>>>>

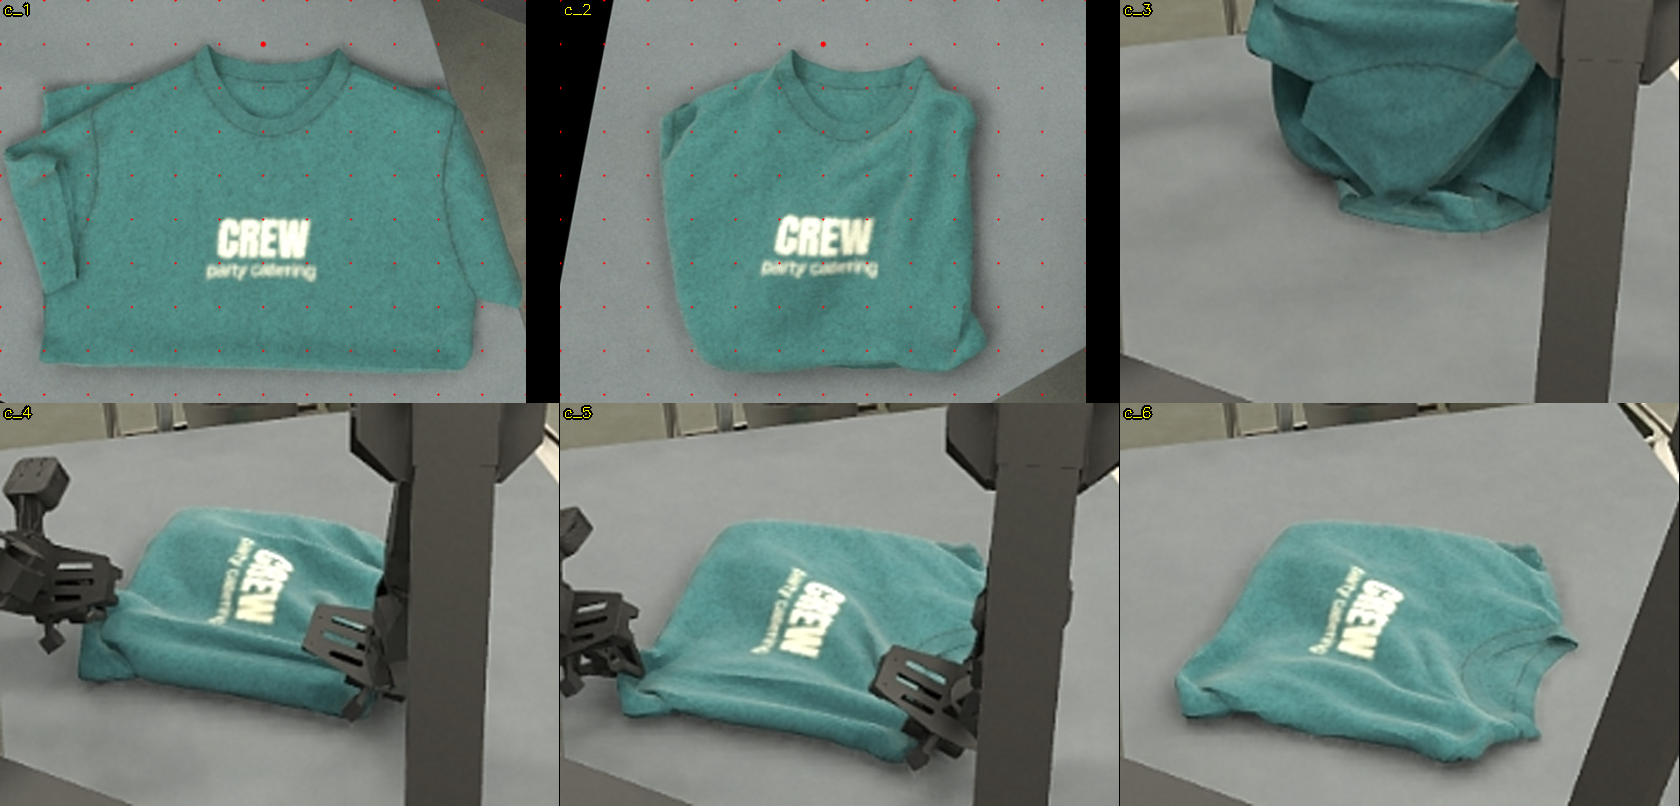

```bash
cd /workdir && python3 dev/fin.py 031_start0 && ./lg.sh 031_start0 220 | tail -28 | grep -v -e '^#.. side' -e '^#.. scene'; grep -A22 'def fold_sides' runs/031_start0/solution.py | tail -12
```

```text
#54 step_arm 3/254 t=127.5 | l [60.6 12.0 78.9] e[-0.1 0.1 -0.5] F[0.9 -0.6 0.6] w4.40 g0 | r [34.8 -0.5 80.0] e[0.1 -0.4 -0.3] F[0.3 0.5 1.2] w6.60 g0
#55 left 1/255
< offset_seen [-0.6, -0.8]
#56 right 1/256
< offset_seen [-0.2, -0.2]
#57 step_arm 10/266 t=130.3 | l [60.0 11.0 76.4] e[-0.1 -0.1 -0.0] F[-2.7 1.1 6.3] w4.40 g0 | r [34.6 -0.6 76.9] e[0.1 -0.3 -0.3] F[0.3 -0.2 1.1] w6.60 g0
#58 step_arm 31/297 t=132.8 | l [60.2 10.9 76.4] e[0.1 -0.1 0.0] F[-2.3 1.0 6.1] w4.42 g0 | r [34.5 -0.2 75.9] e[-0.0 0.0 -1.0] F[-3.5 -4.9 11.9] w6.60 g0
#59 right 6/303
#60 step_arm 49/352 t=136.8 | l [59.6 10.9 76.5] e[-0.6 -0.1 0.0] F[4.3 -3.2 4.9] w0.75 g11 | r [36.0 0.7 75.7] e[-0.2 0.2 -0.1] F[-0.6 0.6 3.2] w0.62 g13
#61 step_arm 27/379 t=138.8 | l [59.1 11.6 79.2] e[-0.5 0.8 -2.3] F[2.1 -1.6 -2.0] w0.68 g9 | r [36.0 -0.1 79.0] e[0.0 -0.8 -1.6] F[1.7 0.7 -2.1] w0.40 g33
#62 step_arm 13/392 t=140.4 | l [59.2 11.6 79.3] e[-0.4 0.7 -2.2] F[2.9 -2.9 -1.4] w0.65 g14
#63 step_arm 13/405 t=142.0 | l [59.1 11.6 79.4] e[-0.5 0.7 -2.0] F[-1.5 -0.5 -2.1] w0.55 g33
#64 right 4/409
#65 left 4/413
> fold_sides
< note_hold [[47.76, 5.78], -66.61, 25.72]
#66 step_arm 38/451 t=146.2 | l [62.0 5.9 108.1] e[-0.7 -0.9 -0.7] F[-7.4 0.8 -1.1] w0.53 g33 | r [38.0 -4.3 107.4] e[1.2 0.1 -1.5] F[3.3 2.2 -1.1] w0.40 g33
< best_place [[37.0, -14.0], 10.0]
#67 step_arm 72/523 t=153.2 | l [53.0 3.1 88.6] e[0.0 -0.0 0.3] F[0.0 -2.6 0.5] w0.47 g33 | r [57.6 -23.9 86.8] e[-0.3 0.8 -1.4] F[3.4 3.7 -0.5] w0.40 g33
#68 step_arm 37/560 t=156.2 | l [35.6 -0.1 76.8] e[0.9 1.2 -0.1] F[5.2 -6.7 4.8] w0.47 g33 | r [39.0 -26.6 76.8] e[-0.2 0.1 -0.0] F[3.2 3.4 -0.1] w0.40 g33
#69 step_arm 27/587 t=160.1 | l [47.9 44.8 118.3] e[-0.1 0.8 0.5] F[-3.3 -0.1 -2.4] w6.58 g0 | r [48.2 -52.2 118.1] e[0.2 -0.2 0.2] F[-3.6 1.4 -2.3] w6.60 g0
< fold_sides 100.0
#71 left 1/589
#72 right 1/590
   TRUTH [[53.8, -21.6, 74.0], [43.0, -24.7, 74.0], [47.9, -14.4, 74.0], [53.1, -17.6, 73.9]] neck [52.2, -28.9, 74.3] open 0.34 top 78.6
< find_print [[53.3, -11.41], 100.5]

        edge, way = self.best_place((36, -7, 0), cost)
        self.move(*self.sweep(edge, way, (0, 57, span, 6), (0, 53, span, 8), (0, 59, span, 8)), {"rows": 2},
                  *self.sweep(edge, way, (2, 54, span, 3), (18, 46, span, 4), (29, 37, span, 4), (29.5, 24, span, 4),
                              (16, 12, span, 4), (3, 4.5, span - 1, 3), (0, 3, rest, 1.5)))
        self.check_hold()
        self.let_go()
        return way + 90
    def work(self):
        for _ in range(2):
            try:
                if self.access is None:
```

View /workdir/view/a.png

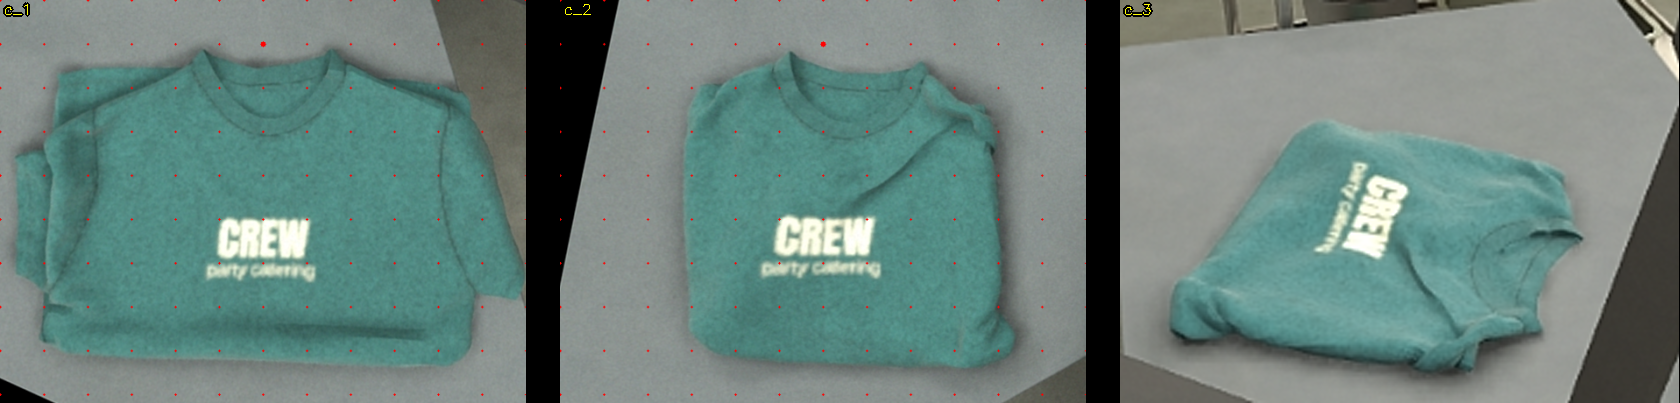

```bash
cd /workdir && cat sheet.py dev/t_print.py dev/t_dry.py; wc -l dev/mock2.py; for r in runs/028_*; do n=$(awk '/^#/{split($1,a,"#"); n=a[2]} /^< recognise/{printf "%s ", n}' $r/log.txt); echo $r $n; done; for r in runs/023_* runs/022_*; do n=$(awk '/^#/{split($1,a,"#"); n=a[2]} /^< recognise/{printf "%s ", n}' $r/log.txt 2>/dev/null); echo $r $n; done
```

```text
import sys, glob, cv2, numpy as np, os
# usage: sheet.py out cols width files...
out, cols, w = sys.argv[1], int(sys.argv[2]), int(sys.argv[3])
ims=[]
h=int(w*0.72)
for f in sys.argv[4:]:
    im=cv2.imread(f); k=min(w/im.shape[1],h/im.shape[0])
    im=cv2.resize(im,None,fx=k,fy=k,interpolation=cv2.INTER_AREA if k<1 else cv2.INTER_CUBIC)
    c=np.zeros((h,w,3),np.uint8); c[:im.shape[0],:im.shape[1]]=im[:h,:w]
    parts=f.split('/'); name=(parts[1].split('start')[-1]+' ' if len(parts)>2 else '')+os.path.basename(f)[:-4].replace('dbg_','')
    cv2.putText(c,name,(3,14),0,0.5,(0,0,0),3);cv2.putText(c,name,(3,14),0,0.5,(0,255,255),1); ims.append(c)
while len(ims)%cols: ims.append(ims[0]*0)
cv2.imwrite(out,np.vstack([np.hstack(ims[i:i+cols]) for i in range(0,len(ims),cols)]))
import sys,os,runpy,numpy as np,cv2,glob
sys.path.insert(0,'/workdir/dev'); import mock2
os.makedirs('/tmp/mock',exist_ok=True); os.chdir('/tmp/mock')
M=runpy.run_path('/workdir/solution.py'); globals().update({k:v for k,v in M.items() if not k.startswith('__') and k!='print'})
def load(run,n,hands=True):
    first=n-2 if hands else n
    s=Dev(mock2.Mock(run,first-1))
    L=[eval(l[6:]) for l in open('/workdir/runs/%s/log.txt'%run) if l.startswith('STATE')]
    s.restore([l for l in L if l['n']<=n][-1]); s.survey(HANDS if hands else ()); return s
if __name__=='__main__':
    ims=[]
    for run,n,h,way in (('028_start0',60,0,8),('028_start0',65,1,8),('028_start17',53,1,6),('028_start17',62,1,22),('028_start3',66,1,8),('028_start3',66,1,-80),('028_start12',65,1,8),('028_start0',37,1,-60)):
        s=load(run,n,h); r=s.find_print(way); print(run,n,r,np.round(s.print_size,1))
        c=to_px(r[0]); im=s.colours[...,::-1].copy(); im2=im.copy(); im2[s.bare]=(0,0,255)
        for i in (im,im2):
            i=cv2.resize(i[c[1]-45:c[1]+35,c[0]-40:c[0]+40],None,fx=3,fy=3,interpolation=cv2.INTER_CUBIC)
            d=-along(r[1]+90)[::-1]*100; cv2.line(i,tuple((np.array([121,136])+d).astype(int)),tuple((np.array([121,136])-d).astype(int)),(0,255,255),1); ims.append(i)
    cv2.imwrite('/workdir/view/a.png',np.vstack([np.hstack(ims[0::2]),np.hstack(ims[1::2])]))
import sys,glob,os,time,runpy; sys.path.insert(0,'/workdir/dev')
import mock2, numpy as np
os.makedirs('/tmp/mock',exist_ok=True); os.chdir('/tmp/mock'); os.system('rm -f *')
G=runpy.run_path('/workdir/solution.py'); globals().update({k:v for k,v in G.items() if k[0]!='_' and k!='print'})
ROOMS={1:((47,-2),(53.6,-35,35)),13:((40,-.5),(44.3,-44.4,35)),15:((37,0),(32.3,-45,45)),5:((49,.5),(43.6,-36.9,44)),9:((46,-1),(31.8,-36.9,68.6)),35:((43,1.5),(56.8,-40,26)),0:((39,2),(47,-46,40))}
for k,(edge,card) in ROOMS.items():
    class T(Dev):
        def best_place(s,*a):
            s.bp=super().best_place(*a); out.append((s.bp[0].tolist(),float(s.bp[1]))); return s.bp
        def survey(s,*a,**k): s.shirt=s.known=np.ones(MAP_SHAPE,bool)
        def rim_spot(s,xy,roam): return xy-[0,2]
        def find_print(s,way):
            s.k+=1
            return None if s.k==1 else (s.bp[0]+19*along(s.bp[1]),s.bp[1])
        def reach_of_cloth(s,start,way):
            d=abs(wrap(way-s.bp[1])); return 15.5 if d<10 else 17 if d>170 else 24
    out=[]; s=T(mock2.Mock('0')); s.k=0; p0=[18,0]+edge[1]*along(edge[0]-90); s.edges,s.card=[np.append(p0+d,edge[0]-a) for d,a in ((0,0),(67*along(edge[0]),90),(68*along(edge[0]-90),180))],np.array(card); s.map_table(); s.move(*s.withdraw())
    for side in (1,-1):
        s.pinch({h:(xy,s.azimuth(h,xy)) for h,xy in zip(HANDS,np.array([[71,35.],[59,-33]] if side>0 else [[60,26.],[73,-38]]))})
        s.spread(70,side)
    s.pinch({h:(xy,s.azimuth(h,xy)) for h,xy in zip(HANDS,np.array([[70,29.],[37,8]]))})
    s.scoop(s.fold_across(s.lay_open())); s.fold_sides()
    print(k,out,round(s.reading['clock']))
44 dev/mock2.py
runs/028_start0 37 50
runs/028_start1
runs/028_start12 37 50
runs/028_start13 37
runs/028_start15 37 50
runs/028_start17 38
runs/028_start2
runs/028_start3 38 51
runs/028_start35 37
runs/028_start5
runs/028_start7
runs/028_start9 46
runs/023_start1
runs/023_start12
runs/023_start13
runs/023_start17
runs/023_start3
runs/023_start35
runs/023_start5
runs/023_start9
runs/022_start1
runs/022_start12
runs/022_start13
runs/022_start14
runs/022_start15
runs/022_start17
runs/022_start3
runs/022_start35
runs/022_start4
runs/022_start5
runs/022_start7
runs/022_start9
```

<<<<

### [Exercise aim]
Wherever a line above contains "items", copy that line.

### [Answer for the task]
M=runpy.run_path('/workdir/solution.py'); globals().update({k:v for k,v in M.items() if not k.startswith('__') and k!='print'})
G=runpy.run_path('/workdir/solution.py'); globals().update({k:v for k,v in G.items() if k[0]!='_' and k!='print'})
for k,(edge,card) in ROOMS.items():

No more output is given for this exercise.